Post Thu, Apr 08 2021, 6:25 pm
Quote:
Of course writing things down is a great idea, but seriously you're going to write down where you put every spoon, pot, sugar bowl, knife, salt shaker, corkscrew and colander? And who can find a pen Erev Pesach?
Certainly not! Most things are just stuffed into the appropriate dishwasher or cabinet. But if there's a whole box of last-minute stuff (and/or the kitchen is fully turned over & it feels sacrilegious to open a chometzdik cabinet) we can take that whole box and put it "in the basement on the old dryer" or "in the guest bedroom closet". It's gotta be in some such place, but bless us if we can think where else to look.

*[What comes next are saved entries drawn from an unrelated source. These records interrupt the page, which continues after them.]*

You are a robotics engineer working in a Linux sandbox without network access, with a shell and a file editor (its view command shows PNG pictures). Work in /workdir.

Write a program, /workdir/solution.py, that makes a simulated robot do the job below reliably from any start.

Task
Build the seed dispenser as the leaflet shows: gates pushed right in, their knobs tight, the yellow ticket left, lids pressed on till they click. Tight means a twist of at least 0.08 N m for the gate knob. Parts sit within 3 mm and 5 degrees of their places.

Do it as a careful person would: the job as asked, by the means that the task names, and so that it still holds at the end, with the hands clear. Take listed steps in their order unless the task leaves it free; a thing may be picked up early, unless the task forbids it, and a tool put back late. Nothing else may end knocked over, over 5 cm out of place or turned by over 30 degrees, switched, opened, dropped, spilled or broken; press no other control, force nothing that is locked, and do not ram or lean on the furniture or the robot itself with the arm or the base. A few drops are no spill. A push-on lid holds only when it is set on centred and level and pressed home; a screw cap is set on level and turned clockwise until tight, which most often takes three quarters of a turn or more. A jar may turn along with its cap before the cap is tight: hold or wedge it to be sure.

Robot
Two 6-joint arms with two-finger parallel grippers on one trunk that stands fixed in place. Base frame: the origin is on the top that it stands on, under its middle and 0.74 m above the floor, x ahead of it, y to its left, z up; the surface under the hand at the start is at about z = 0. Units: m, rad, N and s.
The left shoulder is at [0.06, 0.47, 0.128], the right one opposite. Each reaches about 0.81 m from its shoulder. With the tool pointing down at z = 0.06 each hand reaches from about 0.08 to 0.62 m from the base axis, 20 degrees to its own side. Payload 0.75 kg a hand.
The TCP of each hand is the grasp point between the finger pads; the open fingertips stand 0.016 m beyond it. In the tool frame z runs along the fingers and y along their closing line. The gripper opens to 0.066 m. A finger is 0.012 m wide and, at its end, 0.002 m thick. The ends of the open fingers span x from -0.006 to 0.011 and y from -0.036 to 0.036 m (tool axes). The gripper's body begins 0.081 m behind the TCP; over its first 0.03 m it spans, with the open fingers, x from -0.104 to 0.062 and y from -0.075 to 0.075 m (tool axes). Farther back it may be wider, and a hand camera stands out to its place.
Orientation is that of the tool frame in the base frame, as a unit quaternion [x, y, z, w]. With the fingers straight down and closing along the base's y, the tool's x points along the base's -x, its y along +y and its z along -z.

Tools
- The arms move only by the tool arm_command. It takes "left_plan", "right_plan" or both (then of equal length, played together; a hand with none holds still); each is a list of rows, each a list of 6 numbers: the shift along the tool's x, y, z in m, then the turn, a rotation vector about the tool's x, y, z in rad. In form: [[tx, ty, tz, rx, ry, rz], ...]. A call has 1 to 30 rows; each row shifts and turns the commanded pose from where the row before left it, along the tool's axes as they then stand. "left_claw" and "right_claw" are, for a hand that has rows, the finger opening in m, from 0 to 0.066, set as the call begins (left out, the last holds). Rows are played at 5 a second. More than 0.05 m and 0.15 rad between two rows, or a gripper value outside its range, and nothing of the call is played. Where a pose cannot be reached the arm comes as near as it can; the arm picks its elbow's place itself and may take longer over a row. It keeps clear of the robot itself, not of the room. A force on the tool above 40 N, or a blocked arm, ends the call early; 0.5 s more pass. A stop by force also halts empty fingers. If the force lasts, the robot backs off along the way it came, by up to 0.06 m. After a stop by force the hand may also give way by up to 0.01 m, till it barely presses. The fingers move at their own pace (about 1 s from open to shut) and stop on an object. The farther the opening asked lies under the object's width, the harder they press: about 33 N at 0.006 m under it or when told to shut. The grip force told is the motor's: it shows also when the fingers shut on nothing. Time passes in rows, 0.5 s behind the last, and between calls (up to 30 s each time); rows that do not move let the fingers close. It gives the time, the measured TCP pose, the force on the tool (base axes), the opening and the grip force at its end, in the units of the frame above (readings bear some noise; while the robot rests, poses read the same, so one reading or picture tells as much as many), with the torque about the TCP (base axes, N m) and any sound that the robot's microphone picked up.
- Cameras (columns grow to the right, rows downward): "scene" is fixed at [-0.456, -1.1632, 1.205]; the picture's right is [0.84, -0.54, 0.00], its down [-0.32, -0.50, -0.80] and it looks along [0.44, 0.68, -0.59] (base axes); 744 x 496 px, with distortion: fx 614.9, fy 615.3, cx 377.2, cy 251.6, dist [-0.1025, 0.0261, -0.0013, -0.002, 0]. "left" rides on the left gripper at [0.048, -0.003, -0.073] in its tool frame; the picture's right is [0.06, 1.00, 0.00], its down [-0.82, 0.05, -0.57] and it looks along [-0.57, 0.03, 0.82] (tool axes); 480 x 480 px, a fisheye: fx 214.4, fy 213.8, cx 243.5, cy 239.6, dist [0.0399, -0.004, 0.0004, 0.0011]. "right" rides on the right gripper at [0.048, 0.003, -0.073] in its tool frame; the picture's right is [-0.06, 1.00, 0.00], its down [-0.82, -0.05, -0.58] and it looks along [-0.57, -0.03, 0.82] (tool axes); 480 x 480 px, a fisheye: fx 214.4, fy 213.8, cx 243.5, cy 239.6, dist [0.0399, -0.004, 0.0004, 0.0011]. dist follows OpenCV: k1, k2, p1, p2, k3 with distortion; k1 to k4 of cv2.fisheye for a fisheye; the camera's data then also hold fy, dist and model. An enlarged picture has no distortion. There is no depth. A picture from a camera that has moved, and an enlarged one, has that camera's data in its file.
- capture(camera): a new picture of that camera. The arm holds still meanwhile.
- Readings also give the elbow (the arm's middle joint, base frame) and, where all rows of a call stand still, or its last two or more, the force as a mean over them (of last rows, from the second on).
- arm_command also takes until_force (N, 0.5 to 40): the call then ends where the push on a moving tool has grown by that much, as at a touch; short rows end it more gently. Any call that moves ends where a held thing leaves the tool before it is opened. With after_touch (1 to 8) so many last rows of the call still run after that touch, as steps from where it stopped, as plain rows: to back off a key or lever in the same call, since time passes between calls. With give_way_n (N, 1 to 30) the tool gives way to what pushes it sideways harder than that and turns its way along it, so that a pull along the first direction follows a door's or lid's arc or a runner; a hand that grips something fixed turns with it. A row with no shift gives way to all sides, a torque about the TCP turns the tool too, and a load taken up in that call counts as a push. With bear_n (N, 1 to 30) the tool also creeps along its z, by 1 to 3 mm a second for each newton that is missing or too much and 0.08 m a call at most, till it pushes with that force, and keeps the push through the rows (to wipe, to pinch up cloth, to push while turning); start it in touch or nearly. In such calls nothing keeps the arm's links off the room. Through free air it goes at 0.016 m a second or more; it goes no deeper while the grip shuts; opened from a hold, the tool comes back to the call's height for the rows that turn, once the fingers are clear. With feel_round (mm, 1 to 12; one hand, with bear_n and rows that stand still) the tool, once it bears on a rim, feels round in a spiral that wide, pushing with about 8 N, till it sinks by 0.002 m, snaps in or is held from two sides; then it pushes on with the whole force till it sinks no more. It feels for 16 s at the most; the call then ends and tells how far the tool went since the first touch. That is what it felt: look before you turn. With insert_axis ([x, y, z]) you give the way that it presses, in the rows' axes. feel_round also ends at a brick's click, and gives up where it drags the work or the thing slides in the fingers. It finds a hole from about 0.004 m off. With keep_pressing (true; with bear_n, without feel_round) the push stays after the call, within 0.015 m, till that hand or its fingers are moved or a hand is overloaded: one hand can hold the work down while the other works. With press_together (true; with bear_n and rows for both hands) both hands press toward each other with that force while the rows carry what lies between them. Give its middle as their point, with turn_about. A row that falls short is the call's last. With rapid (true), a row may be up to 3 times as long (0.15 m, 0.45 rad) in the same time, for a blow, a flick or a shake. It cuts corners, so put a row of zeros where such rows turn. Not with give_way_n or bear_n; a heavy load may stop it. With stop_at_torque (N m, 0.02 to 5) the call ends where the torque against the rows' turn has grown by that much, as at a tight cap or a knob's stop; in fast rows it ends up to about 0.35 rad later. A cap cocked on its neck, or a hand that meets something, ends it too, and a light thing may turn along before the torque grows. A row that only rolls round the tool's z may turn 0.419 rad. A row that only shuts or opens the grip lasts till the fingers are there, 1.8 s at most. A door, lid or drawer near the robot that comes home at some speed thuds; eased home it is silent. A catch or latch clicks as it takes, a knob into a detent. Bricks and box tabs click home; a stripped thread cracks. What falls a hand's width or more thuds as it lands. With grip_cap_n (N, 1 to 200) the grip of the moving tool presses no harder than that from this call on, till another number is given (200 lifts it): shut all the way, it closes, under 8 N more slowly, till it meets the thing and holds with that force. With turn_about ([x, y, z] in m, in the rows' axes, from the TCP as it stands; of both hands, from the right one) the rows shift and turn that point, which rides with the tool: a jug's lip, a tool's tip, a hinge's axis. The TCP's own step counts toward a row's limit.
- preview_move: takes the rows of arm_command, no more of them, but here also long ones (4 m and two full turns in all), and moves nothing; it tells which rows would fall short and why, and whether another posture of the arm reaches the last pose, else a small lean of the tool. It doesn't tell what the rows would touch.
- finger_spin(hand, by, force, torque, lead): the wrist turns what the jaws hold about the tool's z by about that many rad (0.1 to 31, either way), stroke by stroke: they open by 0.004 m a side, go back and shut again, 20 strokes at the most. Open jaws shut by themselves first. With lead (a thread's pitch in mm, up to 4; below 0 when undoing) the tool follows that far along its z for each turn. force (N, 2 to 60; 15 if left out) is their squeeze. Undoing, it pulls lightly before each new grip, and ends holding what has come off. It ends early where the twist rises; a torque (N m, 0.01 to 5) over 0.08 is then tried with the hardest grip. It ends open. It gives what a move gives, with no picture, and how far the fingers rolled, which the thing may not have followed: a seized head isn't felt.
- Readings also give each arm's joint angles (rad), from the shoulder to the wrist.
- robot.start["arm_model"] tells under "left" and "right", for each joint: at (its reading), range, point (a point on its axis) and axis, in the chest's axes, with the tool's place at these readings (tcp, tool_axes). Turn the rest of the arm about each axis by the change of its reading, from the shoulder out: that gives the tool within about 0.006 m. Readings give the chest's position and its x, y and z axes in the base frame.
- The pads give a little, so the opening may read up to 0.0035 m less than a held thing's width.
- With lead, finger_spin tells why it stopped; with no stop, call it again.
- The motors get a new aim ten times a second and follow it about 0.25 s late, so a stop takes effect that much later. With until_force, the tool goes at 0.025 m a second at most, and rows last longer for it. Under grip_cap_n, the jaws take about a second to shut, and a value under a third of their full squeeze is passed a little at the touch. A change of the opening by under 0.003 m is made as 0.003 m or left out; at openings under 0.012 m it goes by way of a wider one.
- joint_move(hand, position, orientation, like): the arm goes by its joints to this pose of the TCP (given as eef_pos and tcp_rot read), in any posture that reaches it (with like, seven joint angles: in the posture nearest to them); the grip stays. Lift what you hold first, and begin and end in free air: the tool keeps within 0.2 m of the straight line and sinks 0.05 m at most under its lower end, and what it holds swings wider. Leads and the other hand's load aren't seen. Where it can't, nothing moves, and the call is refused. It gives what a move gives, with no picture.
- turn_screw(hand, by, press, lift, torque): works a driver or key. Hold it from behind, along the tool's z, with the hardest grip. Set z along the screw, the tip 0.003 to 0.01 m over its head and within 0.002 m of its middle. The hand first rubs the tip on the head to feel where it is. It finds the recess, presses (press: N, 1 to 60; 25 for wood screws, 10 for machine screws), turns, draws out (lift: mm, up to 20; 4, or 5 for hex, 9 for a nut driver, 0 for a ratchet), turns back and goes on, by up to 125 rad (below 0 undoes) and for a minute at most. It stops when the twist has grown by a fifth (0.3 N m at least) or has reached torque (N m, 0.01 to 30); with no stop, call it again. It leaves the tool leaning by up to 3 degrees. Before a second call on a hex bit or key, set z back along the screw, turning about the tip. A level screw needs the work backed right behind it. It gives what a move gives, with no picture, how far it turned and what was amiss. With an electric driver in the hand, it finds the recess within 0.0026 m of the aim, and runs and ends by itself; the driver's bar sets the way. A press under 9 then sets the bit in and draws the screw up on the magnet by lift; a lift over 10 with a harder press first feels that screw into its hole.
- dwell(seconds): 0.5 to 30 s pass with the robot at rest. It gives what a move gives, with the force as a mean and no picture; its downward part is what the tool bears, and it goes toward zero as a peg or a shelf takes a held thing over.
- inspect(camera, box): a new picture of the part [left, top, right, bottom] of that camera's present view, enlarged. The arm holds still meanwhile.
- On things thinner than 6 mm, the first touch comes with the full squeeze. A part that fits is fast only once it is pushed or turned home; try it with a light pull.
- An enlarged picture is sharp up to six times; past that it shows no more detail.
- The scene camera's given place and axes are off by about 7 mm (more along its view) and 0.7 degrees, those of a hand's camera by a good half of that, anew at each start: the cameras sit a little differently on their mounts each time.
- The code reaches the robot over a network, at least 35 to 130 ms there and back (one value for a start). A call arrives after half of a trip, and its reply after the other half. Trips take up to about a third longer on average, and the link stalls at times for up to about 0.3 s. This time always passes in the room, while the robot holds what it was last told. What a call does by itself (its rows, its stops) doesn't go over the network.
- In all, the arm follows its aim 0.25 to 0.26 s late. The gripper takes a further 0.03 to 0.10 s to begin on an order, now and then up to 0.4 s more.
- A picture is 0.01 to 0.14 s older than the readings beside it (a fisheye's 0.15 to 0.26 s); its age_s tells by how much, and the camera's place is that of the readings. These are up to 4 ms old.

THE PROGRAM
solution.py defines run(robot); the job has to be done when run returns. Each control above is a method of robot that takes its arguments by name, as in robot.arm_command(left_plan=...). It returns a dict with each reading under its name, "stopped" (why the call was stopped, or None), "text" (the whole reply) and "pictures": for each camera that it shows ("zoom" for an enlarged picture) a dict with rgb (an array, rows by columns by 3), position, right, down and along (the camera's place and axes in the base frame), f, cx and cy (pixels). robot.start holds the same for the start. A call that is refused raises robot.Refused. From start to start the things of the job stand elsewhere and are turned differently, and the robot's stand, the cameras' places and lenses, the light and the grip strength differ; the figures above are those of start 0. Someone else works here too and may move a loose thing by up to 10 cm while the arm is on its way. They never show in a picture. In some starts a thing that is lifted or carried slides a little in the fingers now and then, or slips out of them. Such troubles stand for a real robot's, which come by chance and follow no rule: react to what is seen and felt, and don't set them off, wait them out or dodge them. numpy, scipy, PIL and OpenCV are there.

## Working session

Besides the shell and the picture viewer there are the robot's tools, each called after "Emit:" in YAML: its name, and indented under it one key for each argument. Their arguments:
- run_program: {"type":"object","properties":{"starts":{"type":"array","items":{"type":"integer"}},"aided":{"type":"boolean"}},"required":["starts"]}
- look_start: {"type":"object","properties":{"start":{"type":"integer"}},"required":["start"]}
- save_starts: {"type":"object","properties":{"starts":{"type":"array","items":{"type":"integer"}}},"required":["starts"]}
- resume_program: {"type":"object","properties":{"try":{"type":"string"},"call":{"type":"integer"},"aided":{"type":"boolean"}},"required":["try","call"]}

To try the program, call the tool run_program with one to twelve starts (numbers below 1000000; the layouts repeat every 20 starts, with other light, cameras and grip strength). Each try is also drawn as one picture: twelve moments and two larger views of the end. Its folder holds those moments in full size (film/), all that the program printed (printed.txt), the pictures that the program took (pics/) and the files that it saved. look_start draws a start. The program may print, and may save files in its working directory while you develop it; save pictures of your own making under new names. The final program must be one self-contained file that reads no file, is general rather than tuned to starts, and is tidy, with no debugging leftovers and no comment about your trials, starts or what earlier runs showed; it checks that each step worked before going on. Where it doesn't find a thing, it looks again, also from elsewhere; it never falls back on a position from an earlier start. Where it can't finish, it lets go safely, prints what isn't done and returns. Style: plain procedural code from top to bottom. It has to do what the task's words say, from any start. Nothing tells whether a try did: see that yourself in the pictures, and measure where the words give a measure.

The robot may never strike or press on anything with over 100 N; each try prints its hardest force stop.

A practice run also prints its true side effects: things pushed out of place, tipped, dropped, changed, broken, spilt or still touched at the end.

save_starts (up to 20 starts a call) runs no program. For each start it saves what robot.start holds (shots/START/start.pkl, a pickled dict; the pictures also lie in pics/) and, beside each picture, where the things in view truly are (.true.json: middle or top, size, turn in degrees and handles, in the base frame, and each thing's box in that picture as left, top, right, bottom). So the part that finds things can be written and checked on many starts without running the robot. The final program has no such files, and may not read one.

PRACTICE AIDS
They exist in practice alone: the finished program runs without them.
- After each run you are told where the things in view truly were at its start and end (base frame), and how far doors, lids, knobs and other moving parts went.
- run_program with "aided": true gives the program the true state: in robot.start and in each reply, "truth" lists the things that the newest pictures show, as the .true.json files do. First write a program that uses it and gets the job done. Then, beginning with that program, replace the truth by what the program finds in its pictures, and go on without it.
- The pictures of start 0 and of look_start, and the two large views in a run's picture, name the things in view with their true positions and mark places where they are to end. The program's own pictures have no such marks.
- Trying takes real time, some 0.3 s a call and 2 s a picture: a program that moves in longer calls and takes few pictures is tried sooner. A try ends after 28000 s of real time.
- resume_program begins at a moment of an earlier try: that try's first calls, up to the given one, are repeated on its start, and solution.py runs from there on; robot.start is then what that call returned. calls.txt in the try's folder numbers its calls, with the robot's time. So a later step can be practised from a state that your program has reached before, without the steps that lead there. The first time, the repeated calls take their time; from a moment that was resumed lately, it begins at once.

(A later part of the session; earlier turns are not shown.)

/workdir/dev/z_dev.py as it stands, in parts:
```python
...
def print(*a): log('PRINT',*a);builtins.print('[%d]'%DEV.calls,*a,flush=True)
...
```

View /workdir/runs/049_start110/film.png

Definitely have to buy a new pareve knife, nothing to discuss. I bought some real baking sheets for Pesach and YES! The vegetables brown WAY WAY faster on them (but you knew that from the article in that magazine, no? I actually did some on a disposable just to see for myself) and so I decided to make one chometzdik. But I had to dice onions for my cauliflower last night and there was no pareve knife to be found. So I used a milchig knife and now my new baking sheet is presumable milchig (due to dachka desakina etc). Luckily once 24 hours pass one cans till bake pareve cookies, at least I think so. Not that I'm up to baking any time soon.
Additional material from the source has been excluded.